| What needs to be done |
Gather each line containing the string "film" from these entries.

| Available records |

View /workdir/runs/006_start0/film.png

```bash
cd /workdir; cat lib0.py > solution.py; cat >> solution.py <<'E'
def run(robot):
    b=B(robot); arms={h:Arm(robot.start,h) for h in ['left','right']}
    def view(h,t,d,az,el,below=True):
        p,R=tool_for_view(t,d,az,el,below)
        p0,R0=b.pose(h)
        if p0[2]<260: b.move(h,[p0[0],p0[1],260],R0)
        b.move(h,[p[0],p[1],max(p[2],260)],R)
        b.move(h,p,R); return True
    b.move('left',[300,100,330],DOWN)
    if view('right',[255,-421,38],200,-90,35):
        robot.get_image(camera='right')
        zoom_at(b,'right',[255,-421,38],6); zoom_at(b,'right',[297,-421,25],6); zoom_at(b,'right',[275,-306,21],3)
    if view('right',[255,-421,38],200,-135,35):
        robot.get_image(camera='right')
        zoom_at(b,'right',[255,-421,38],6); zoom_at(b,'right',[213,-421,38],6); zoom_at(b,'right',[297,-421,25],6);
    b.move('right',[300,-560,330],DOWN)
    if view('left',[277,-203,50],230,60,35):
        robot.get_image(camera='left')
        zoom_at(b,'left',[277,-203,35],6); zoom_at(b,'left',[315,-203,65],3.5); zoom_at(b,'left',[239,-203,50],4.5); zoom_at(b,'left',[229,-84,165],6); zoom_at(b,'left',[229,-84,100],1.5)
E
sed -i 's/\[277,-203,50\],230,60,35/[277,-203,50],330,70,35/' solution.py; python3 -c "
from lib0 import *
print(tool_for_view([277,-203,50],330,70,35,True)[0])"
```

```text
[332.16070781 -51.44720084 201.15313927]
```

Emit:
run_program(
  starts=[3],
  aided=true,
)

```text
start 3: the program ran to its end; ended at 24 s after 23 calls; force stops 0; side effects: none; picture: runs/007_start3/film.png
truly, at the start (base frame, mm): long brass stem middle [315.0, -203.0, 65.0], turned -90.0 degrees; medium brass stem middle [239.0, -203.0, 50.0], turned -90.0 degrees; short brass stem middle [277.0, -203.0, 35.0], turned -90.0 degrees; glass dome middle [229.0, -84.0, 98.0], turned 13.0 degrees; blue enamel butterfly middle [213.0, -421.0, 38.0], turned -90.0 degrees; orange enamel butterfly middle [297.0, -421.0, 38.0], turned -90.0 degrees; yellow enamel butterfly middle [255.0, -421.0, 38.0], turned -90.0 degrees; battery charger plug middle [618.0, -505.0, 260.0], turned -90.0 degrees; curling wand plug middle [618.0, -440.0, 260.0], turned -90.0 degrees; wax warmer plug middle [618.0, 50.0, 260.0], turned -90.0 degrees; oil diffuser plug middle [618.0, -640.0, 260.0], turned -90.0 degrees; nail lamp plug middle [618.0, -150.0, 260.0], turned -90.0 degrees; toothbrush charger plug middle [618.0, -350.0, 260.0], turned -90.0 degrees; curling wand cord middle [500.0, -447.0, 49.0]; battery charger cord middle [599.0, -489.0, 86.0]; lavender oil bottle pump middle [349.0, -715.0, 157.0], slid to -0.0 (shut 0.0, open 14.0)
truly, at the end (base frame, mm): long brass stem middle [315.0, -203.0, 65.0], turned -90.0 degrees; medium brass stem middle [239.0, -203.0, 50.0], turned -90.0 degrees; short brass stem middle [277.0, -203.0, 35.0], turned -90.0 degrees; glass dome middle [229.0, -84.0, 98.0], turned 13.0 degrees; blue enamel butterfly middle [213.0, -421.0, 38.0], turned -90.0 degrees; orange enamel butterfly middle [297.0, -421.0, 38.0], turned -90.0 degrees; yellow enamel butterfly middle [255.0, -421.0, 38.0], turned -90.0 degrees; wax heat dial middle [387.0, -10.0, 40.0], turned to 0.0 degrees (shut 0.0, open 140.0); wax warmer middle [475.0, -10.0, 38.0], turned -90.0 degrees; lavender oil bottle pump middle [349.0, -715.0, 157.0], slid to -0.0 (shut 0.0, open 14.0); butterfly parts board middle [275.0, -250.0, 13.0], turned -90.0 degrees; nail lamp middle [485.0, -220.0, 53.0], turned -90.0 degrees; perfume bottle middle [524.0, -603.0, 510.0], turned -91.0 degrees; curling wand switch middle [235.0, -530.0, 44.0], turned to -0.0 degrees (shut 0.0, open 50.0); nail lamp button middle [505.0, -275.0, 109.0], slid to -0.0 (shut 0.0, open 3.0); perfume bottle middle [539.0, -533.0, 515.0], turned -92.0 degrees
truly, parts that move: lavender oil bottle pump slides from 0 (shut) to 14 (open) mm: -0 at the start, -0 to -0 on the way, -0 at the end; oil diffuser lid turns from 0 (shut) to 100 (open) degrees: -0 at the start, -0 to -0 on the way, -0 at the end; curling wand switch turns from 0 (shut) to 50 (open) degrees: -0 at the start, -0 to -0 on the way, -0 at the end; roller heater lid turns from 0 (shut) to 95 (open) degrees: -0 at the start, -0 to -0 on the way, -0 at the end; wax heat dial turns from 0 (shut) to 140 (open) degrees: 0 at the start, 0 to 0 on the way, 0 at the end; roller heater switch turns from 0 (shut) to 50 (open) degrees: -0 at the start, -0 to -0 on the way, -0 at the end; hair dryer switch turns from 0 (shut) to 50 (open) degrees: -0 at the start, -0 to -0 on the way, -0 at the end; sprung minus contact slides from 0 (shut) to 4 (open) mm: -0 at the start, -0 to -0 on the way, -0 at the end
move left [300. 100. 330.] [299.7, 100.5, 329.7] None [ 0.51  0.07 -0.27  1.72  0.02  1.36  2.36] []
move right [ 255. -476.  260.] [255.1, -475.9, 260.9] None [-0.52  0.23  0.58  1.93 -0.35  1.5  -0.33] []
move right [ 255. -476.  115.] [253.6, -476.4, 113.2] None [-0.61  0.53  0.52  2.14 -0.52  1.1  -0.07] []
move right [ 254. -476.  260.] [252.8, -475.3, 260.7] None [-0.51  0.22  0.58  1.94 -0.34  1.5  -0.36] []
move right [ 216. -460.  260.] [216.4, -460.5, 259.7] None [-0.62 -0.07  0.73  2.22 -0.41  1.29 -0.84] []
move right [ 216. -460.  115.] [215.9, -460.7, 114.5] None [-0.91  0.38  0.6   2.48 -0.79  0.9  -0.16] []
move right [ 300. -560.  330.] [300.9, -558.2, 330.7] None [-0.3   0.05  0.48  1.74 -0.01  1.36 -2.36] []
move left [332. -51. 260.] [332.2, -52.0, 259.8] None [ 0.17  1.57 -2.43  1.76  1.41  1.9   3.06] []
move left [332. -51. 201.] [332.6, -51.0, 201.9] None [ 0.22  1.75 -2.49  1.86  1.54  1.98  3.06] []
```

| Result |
View /workdir/runs/006_start0/film.png
start 3: the program ran to its end; ended at 24 s after 23 calls; force stops 0; side effects: none; picture: runs/007_start3/film.png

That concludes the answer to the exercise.